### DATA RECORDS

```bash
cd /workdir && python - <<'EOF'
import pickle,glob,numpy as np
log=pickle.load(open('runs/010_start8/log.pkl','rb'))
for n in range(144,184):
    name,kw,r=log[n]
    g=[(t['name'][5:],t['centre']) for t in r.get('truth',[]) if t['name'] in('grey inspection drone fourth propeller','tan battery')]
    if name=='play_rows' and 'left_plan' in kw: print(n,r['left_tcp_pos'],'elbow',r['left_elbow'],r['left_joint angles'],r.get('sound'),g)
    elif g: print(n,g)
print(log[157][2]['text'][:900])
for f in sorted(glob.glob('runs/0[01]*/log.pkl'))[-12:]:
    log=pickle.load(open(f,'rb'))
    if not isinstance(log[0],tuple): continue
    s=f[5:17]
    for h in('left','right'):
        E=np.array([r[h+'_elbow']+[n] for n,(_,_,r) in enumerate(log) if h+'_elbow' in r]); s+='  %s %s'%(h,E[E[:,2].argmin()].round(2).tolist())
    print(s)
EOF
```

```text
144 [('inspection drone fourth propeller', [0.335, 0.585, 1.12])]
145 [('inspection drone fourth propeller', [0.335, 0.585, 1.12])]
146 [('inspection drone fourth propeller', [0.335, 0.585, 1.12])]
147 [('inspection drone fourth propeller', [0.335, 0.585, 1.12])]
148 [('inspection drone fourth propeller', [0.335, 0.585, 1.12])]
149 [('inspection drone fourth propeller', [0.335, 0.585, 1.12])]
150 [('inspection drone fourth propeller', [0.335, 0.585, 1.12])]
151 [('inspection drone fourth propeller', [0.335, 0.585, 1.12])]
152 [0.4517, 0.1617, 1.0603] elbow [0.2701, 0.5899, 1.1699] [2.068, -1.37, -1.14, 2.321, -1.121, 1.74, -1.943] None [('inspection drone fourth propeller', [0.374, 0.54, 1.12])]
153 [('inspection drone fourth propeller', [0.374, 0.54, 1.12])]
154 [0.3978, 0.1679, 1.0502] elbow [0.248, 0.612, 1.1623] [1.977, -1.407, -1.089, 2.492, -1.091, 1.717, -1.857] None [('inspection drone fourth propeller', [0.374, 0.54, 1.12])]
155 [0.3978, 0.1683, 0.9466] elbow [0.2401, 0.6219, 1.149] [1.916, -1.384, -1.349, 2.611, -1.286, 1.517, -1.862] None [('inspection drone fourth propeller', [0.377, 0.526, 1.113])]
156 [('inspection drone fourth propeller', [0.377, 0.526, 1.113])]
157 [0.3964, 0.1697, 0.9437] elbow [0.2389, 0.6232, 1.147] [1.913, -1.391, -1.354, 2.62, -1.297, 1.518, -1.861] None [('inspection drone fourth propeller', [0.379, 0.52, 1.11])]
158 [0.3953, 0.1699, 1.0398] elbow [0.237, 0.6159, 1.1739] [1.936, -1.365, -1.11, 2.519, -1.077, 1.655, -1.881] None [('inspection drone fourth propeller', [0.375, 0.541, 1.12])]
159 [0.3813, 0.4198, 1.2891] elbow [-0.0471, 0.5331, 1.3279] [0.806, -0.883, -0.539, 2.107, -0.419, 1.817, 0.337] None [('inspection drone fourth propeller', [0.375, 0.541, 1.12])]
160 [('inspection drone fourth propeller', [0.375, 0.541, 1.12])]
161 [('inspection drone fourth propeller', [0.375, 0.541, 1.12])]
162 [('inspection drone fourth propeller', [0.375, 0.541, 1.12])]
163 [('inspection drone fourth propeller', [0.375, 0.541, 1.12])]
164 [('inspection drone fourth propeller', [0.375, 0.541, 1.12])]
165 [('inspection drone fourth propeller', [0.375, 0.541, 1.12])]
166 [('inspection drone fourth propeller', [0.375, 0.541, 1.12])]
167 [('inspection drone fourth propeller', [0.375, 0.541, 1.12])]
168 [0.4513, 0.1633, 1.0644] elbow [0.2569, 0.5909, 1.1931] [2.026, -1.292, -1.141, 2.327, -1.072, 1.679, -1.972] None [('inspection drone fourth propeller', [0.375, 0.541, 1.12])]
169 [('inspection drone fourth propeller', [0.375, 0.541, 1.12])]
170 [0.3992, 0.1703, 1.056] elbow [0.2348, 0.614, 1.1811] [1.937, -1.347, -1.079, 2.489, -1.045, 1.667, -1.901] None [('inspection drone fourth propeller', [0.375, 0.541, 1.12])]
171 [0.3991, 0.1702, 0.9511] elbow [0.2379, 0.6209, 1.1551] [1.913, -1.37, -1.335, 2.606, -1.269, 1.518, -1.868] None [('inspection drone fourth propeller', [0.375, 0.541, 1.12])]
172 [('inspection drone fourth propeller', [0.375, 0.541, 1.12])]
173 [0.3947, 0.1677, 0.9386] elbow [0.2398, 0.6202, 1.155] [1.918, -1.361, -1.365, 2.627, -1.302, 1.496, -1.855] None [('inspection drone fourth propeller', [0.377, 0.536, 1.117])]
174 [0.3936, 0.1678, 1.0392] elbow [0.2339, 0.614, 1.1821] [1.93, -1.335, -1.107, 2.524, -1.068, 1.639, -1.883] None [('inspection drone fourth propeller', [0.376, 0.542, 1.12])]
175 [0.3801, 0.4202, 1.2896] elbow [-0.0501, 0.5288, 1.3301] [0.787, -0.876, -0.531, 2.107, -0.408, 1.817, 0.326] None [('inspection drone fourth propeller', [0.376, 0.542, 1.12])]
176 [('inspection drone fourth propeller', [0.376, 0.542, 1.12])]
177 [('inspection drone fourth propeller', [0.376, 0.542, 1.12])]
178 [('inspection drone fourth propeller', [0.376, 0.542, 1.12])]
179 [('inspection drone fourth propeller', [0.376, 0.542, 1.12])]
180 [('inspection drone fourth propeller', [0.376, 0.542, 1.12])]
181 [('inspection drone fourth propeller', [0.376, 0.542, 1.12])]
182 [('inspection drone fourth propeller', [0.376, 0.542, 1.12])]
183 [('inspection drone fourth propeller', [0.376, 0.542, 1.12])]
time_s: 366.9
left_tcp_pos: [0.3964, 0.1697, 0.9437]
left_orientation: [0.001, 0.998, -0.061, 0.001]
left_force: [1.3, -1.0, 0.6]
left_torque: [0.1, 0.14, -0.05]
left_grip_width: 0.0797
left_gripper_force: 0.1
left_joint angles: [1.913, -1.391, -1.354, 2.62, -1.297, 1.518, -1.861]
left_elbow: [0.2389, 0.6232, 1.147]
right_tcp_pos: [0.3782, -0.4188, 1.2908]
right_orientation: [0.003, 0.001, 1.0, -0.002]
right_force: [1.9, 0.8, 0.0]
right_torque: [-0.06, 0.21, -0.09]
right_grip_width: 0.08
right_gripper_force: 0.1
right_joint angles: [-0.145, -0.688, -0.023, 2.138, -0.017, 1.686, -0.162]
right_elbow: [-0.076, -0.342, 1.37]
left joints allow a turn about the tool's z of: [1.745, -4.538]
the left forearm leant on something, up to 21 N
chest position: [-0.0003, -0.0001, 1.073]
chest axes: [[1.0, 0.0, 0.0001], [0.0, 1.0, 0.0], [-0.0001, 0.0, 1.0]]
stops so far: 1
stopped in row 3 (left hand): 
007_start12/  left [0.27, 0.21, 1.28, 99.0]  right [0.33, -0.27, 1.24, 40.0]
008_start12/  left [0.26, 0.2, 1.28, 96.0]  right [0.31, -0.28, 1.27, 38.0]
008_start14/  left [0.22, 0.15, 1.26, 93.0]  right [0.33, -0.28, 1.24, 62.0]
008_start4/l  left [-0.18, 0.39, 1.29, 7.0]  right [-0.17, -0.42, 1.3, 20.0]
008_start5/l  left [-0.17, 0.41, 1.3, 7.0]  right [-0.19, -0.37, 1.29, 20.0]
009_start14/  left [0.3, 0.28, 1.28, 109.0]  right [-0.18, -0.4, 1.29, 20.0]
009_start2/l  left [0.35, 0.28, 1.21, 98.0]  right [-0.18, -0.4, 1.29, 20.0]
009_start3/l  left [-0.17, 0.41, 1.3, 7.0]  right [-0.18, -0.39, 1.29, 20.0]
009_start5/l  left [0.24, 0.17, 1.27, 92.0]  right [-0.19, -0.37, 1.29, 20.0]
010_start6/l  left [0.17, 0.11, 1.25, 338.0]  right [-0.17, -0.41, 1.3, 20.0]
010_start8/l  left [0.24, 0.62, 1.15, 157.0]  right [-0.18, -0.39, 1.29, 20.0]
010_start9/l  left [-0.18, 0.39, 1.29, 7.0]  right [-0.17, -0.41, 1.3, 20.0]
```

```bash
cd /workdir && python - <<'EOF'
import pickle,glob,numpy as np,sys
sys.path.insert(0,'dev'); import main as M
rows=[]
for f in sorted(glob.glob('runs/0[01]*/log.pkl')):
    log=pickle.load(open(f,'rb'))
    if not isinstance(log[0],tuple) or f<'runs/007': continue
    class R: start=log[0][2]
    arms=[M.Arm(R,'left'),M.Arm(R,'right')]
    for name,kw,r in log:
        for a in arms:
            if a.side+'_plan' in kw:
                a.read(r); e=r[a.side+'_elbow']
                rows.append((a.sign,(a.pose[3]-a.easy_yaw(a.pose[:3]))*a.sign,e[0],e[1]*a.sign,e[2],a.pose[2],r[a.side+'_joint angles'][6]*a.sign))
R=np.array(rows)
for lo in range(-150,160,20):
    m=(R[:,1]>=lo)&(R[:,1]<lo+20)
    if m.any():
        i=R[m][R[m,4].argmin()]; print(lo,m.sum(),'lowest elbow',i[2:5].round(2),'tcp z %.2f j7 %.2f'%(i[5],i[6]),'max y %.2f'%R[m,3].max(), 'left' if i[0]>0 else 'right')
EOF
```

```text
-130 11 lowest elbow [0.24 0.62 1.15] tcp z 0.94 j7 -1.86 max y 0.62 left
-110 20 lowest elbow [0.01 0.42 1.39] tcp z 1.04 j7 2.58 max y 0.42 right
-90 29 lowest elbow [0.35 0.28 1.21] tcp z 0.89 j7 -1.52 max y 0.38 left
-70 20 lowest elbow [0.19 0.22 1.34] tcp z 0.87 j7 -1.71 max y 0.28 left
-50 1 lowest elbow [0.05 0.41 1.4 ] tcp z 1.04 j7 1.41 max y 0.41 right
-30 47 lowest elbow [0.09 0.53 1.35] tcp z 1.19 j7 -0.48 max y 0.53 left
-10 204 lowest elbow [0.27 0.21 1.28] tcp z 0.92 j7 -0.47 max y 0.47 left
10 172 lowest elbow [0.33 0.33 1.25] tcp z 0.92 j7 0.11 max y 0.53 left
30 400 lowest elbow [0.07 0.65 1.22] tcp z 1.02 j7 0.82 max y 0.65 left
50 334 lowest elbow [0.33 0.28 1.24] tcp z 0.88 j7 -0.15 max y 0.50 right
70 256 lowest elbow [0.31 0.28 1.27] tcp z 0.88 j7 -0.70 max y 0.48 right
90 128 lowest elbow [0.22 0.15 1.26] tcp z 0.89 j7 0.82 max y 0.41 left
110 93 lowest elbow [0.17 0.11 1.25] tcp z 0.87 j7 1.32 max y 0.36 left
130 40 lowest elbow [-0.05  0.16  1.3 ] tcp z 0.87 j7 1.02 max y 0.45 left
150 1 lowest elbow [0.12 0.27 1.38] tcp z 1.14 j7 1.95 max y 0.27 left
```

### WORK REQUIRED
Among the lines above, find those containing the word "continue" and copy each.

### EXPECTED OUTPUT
    if not isinstance(log[0],tuple): continue
    if not isinstance(log[0],tuple) or f<'runs/007': continue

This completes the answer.